Mitigate risk now with fixed rate loans
Speculation about a possible Bank of Canada interest rate cut later this year has pressured fixed rates down, which is good news for farmers.
“I do think it’s a great opportunity to lock in rates and establish a bit of certainty going forward,” says J.P. Gervais, Farm Credit Canada’s vice-president and chief agricultural economist.
“That’s an excellent opportunity for people... because it limits their risk,” adds Lance Stockbrugger, a farmer and chartered accountant.
The spread between variable versus fixed interest rates has shrunk to the point that fixed and variable are really close, Gervais says.
Waiting for the Bank of Canada to come through with a rate cut could result in lower variable rates. However, that action comes at the risk of no central bank policy change coming to fruition, and possibly even rates going up.
“The question to me is not, 'what is the cheapest rate out there,' but, 'what’s the price for me to mitigate risk of seeing rates move up?'” Gervais says. “Right now the price to lock in and mitigate that financial risk is pretty low.”
Stockbrugger stresses that lower fixed rates shouldn’t be ignored.
“In the economic environment we’re in, (further) decreases are going to be hard to come by,” Stockbrugger says.
Both he and Gervais point out current fixed rates are giving farmers longer-term certainty about their interest expenses.
“Whereas if it’s floating and interest rates go up, your cash flow requirements are going to be higher each year,” Stockbrugger says.
Certainty also allows farmers to better budget, making them able to plan their spending around what they’ve got committed to cover interest and pay down debt.
Locking in interest rates on long-term debt provides certainty about interest rate expenses and makes budgeting easier.
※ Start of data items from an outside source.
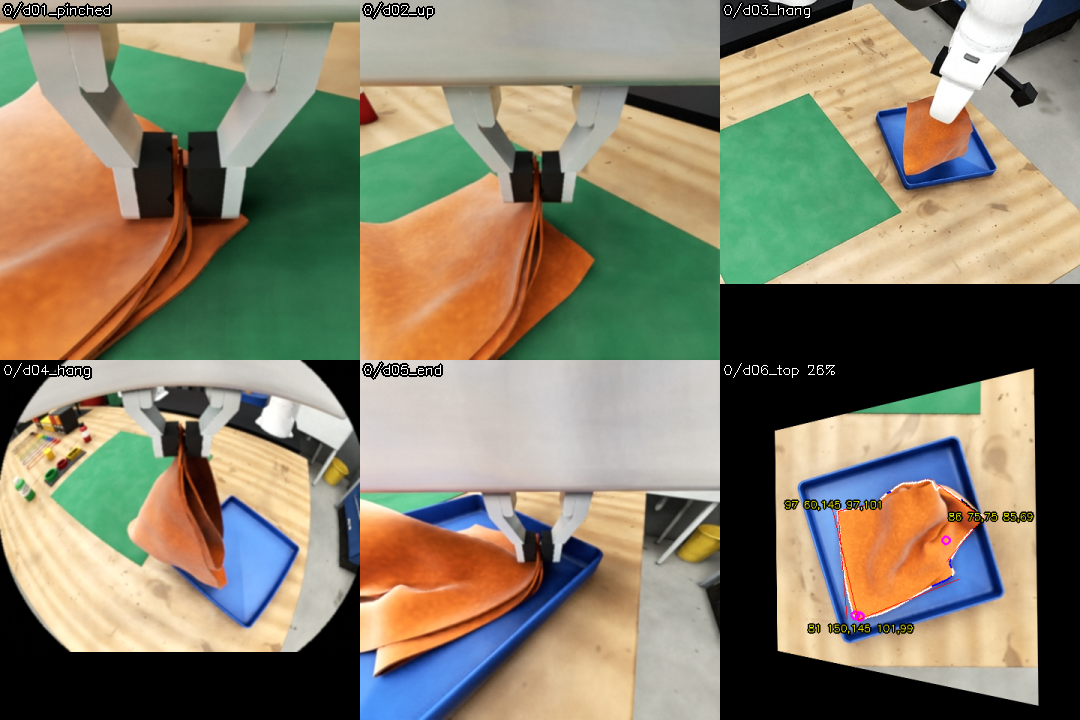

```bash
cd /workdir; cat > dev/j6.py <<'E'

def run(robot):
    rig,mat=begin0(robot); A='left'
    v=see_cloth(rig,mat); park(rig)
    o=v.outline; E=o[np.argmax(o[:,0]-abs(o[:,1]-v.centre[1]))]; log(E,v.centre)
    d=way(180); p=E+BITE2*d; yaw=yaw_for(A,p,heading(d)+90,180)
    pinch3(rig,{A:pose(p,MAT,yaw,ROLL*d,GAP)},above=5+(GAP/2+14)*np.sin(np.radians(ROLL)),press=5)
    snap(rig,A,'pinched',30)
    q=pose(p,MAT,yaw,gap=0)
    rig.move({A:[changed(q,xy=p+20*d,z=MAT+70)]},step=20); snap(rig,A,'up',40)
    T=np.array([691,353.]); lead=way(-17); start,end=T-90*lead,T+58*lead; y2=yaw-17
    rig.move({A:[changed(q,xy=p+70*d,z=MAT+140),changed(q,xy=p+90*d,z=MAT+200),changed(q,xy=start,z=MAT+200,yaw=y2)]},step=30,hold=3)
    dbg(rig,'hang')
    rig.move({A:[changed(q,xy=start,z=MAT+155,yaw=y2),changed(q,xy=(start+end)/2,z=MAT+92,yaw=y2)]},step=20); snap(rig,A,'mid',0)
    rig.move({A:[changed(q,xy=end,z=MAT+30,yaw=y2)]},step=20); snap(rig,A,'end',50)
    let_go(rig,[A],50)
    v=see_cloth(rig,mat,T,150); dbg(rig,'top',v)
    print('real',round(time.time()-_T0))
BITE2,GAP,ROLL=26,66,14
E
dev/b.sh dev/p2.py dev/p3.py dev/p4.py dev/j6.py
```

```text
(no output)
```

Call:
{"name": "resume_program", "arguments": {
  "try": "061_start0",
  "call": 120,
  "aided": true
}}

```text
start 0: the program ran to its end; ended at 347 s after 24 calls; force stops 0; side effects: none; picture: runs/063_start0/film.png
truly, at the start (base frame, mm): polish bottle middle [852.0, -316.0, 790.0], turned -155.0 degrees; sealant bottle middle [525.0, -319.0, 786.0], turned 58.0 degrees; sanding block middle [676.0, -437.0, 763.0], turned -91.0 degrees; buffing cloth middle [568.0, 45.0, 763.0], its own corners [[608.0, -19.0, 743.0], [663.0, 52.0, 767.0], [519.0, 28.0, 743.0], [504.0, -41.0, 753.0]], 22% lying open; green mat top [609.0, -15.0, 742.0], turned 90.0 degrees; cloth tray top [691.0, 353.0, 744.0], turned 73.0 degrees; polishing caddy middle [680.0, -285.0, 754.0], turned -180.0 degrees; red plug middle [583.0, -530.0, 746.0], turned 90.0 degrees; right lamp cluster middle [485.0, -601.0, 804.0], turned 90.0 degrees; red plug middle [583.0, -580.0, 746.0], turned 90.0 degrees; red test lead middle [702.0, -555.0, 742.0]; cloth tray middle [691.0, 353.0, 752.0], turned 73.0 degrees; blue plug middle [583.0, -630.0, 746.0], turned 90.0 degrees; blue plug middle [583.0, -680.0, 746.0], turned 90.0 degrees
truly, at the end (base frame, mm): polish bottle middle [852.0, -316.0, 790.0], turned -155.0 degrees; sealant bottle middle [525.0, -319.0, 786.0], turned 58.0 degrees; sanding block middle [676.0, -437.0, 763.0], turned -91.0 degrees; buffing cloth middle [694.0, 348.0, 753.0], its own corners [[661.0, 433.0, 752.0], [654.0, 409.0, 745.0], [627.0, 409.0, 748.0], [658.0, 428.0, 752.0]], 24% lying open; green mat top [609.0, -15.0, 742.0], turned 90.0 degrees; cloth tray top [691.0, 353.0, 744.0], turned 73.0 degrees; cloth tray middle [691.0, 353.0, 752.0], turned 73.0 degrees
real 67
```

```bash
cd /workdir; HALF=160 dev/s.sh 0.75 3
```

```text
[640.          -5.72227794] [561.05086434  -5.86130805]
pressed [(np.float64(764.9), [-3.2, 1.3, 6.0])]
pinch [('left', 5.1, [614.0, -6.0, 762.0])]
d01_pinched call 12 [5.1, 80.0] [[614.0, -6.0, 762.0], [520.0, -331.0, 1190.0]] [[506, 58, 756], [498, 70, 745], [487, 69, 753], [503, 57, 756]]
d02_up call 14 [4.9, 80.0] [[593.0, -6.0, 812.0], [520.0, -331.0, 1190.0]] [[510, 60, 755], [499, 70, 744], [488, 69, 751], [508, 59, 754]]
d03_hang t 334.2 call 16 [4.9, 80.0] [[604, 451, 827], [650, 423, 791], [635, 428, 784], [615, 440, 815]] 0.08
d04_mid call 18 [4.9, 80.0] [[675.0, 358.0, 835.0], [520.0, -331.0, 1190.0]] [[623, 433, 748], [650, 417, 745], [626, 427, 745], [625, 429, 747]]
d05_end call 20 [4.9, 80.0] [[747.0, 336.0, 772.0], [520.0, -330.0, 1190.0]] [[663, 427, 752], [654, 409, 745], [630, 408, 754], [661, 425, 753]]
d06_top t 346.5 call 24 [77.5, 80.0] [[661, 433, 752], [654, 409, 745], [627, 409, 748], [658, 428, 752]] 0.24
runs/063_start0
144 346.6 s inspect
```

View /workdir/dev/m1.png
Tweet this
“It’s just going to be so much easier for planning, both capital purchases and day-to-day cash flow,” Stockbrugger says.
As a portion of farmers’ debt will always be variable as it comprises their operating loans, Stockbrugger advises long-term debt on capital like land and equipment is where farmers should seriously look at locking-in interest rates.
A lot of borrowed money is on the line, as Statistics Canada recently reported Canadian farm debt has reached a record $106 billion.
Interest expenses reached $593 million in 2018, a 19.5 per cent gain on the year, due to higher debt and higher interest rates.
Gervais points out that with over $100 billion on the line, even a small change in Bank of Canada rates could have a very large impact, to the tune of hundreds of millions of dollars in interest expenses paid on farms.
The possibility of the Bank of Canada decreasing interest rates later this year means fixed interest rates are down, creating an ideal environment to lock in lower rates. Experts advise seeking the price that best mitigates risk of rising rates, rather than just going with the cheapest rate.